The chances are that if you’re nearing 30 you have begun to feel the itch of dissatisfaction. You’ve struggled to find the perfect profession, job, partner and home, but have failed in at least one respect, and are suffering from a sense of disgruntlement that is becoming known as the quarter-life crisis. But however bad it gets, there is one temptation you must resist: the Alpha experience.

I came across this phenomenon when a friend invited me to a dinner party recently in Holy Trinity church on London’s Brompton Road. Our host was to be Alpha, an organisation that offers an introductory course in Christianity over a meal with speeches followed by “informal chats”.

I hate to appear closed-minded, but it just so happens that she is the fourth person in my twentysomething entourage to be bitten by the Alpha bug and it’s making me increasingly uneasy. It’s not because I am an atheist that I disapprove; it’s more that smart friends of mine are losing their sense of humour and their cynicism as they plummet into the black hole that is Alpha.

I can see the temptation. Like a shot of wheatgrass in your morning fruit smoothie, Alpha offers an easily digestible boost without the nasty taste of actual sacrifice. Alpha also acts as a posh counselling and dating agency, minus the shame of both. So no wonder the “Beginner’s Guide to God” has now expanded from London around the world, attracting such celebrities as David Suchet, Geri Halliwell, Samantha Fox and Jonathan Aitken.

It has converted thousands across denominations and left the rest of us feeling slightly resentful of the trend — sorry, religion — that has made our friends unavailable to us when we want to see them, and unbearably sanctimonious when we do. And it’s all down to one man: not Jesus Christ but Nicky Gumbel, the curate at Holy Trinity church who started the Alpha course and made a fortune with his self-help tomes.

On Sunday at 5pm the young and invariably good-looking spiritual hopefuls arrive for their exonerating meeting with Jesus. “It’s the perfect way to escape the materialism of everyday life,” I am told by a convert in Prada shoes. She is serious.
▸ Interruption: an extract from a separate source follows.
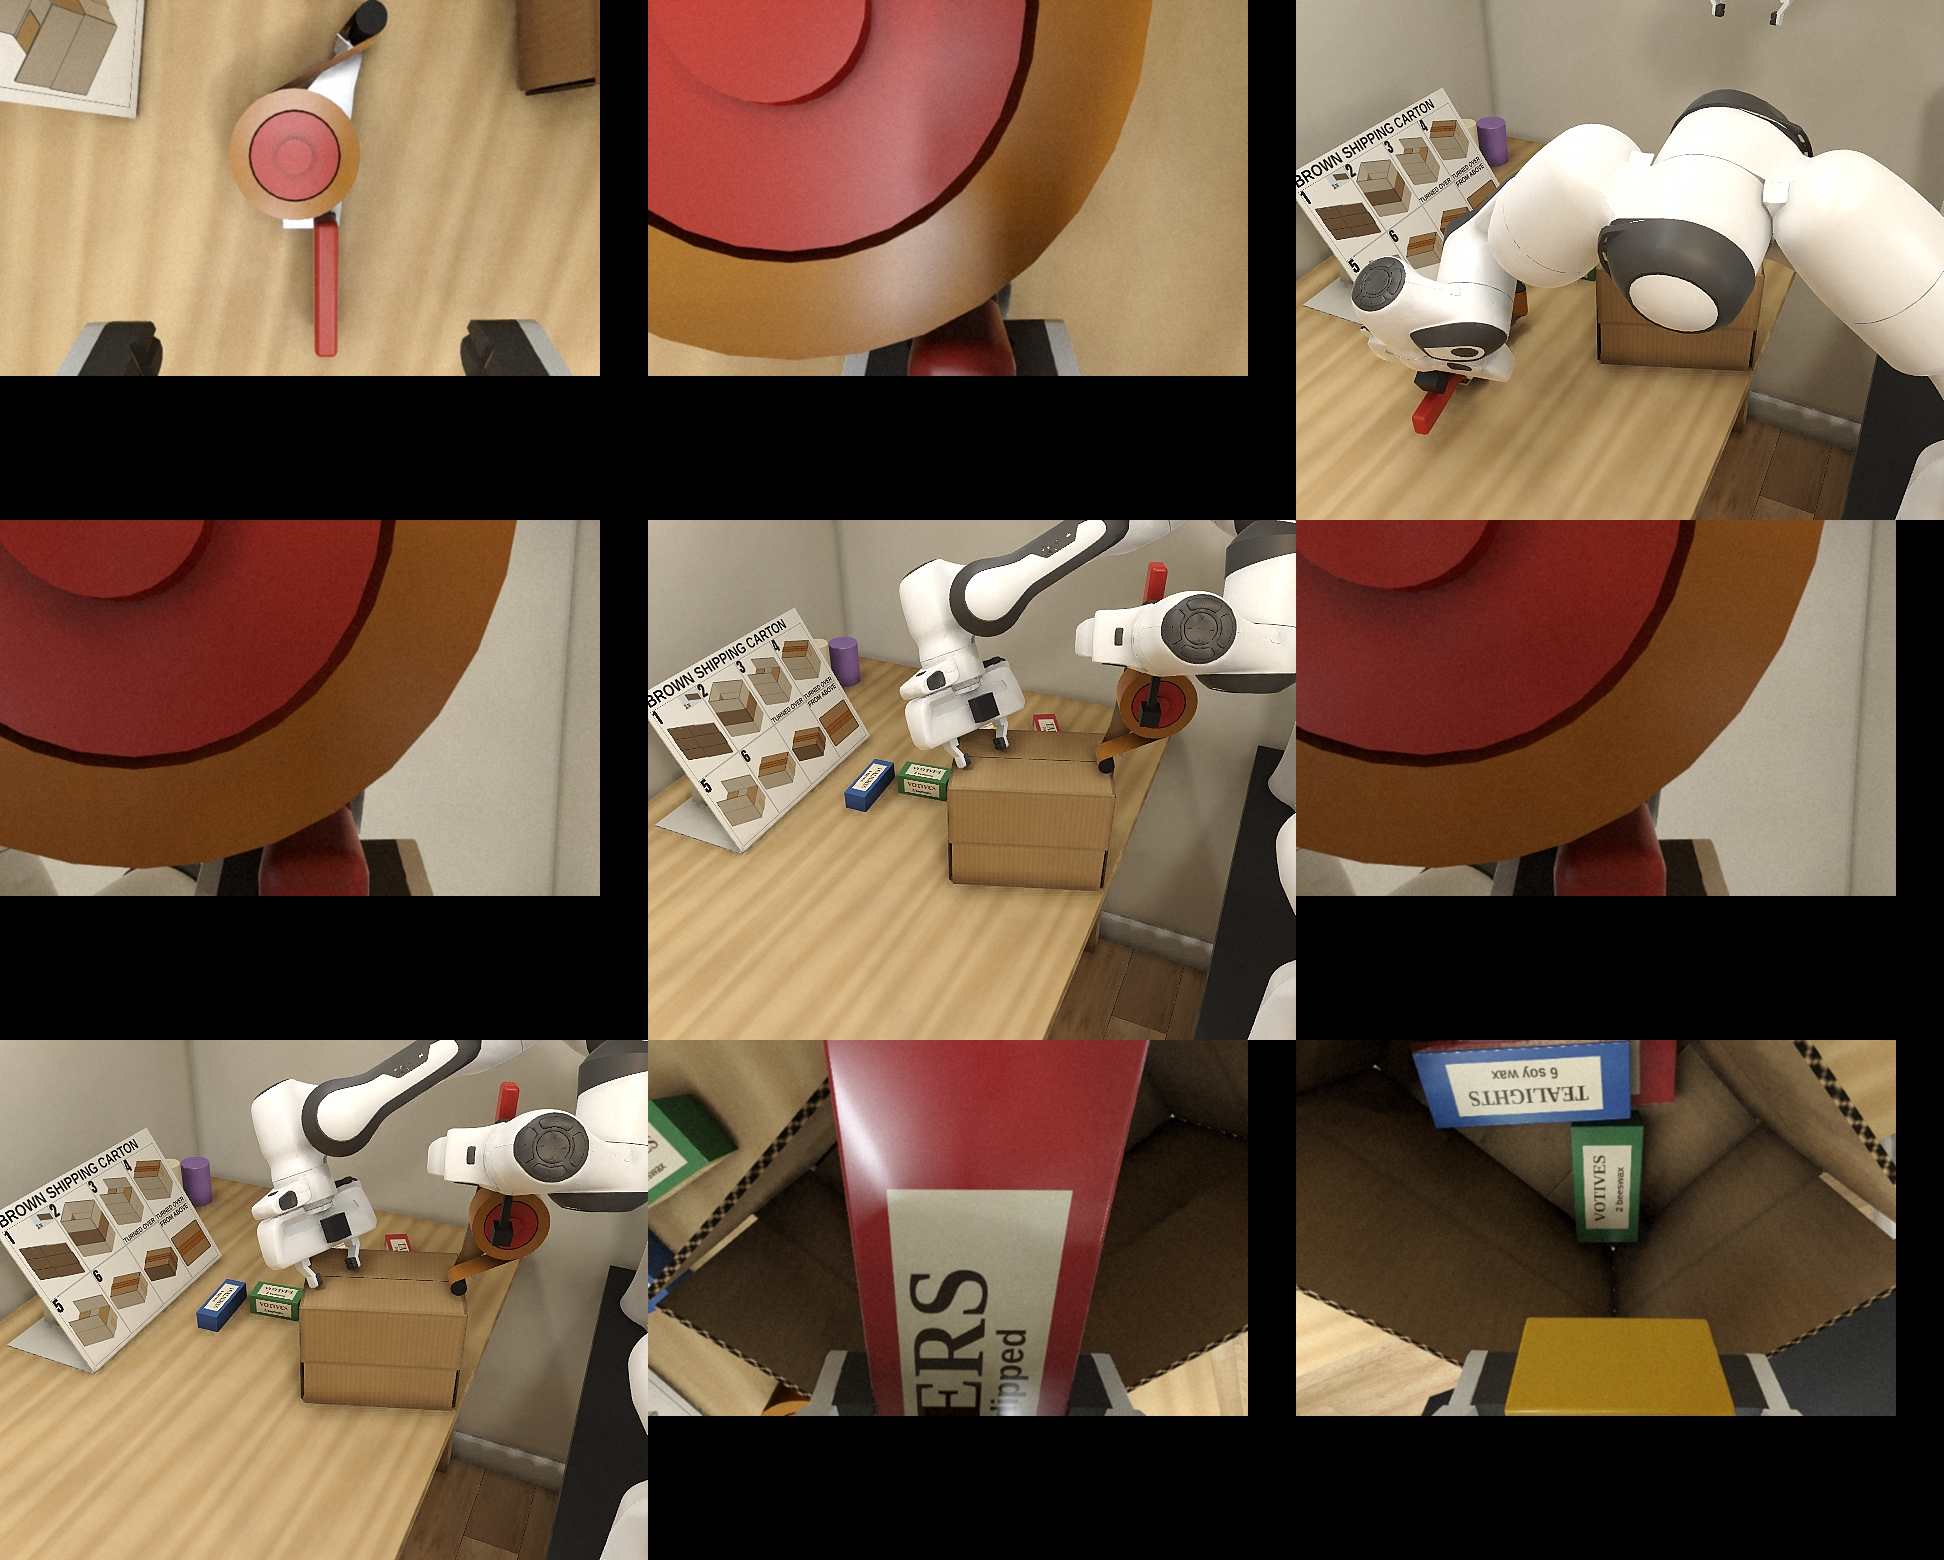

Once you’ve got the dream job and the most desirable handbag, what do you do with them? Especially if you are momentarily lacking an ideal partner to match? Take your problems to the church, of course.

As well as lifting your sights, Alpha will absolve you of your middle-class guilt, just as the gym rids you of your health-and-vanity-related anxieties. Unlike their predecessors, whom circumstances obliged to scrimp and save till 60 before enjoying their wealth for a year or two before dying, the current generation can be both young and successful.

But this entails a certain moral angst or queasiness — which is alleviated in a pleasant way over dinners and chats at Alpha. And if that doesn’t work, the odd stint serving soup to the homeless usually does the trick. I’ve put it to my Alpha friends that a sense of spiritual well-being in the monastic tradition was earned by total isolation, sex-deprivation plus hard manual labour, but they don’t seem to get the point. Why should they? They enjoy the quick fix. There ’s no pressure to commit long-term, and studies show interest tends to wane after the Alpha honeymoon.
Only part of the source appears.